Jones Grp., Inc., 237 F.3d 891, 903 (7th Cir. 2001) (“[D]elay in pursuing a preliminary injunction may raise questions regarding the plaintiff's claim that he or she will face irreparable harm if a preliminary injunction is not entered.”). While the lack of any evidence of irreparable harm forms a sufficient basis to deny plaintiffs’ motion, the court would be remiss not to observe that plaintiffs’ claim may rest
on a syllogism lacking in legal support. Specifically, plaintiffs present their claim as a simple one: “Wis.
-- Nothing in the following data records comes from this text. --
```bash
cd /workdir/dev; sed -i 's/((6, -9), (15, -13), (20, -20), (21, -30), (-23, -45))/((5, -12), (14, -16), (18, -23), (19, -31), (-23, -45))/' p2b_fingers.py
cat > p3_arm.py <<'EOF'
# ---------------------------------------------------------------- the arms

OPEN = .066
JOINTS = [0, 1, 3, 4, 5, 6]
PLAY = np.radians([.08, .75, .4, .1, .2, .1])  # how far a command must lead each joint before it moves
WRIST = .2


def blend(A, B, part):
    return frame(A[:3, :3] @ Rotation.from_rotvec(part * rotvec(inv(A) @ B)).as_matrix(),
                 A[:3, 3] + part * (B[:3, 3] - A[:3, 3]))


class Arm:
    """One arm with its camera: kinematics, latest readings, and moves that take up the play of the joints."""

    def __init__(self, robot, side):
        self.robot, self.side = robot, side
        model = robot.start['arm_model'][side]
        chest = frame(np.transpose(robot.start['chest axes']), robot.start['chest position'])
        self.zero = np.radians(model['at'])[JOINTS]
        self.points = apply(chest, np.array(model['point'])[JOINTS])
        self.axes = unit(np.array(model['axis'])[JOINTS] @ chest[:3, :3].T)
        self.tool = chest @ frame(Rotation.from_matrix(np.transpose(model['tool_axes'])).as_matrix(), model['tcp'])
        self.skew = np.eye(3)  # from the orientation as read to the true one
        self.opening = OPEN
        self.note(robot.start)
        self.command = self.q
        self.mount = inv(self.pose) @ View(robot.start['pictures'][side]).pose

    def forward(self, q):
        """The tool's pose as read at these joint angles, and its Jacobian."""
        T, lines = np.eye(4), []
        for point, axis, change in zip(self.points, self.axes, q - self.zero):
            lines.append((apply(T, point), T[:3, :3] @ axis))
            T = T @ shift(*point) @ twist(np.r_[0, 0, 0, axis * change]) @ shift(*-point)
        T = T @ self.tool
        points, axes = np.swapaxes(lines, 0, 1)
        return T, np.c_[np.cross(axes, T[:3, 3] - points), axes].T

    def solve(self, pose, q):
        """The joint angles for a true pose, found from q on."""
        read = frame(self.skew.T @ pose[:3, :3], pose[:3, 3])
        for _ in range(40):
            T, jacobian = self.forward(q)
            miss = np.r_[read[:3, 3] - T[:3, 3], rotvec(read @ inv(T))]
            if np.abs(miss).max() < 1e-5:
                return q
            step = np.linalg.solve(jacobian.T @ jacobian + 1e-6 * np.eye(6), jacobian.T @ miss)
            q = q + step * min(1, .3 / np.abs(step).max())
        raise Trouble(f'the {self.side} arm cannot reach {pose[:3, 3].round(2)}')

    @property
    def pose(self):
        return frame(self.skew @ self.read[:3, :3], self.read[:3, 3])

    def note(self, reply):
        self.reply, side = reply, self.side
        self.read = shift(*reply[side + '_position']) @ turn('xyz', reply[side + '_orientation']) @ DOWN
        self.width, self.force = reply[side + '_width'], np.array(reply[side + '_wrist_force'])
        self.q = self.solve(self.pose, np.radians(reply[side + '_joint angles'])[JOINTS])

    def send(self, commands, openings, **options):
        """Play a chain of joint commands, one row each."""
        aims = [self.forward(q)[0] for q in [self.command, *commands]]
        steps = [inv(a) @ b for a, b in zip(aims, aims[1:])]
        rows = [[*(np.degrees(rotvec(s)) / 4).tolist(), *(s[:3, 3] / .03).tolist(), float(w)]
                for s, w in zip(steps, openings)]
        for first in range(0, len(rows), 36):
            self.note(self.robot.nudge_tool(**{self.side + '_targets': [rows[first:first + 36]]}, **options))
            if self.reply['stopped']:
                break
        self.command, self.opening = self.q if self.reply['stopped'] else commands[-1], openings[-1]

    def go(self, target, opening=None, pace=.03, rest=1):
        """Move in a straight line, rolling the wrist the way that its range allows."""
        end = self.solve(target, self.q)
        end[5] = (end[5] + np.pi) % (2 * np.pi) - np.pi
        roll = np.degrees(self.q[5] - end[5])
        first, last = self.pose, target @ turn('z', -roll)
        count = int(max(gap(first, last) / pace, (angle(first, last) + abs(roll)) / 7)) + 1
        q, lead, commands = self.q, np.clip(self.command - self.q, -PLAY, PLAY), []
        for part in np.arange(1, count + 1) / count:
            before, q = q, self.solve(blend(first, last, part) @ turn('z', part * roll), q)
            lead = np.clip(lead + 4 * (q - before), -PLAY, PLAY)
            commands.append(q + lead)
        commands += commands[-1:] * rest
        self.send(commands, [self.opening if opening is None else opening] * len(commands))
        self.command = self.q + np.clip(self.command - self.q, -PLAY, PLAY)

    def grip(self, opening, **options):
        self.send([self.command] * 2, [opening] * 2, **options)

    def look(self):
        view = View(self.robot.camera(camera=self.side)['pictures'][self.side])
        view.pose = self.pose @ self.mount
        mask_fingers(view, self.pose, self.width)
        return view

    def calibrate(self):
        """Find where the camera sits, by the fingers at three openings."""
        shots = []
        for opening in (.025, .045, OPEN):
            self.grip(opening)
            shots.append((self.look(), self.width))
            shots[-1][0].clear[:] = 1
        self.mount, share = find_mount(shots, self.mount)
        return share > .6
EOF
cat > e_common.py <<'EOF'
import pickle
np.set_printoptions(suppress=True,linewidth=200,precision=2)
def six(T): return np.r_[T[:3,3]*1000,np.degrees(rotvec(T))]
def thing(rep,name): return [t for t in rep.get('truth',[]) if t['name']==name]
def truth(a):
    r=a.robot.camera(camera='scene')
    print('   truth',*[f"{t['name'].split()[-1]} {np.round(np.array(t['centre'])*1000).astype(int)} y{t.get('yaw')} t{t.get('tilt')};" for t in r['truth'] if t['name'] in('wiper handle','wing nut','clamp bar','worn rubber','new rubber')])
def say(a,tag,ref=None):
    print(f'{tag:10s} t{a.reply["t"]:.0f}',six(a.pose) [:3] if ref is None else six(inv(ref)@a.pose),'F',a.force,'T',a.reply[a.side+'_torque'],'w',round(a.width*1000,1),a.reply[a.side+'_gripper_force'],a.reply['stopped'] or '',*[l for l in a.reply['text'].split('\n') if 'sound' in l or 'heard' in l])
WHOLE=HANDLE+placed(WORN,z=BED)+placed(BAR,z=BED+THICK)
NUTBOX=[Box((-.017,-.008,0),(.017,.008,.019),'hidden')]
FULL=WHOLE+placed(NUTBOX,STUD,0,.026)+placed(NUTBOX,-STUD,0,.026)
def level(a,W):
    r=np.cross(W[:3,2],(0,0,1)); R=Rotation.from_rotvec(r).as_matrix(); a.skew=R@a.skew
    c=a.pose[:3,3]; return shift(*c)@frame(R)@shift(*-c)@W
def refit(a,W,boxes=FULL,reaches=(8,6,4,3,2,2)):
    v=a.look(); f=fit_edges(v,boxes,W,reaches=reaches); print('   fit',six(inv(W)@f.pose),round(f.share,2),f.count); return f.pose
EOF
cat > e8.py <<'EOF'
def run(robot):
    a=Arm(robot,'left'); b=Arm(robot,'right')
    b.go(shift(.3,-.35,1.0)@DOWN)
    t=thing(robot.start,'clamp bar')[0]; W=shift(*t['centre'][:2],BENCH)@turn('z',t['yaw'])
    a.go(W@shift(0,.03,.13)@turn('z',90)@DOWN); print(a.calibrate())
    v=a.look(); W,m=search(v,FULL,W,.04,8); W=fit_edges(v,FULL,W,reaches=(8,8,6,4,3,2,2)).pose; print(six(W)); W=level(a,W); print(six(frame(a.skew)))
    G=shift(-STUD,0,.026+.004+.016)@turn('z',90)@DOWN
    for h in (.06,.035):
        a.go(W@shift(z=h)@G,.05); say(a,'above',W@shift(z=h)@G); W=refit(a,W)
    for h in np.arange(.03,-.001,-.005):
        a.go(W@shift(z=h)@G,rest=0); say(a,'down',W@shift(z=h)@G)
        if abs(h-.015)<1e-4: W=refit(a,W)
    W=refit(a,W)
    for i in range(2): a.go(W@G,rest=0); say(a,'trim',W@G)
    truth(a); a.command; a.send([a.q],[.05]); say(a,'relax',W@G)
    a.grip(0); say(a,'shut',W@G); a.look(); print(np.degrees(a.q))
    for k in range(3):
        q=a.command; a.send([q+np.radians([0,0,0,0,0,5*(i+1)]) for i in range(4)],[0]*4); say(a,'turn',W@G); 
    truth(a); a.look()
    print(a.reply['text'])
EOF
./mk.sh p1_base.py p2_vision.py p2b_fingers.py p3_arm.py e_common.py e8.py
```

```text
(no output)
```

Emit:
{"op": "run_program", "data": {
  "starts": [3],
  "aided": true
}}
Stat. § 108.04(12)(f) unlawfully discriminated against otherwise qualified applicants for regular unemployment compensation benefits solely because those applicants have a disability, i.e., the applicants were receiving SSDI benefits.” (Pls.’ Mot. (dkt. #3) 6.) The fact that the statute denies unemployment benefits to recipients of SSDI benefits does not mean necessarily that the benefits are denied because of the disability;
rather, it is equally, if not more, likely that the benefits are denied because recipients of SSDI benefits already receive a form of federal benefits as a safety net of sorts. Cf. P.F. by A.F. v. Taylor, 914 F.3d 467, 472 (7th Cir.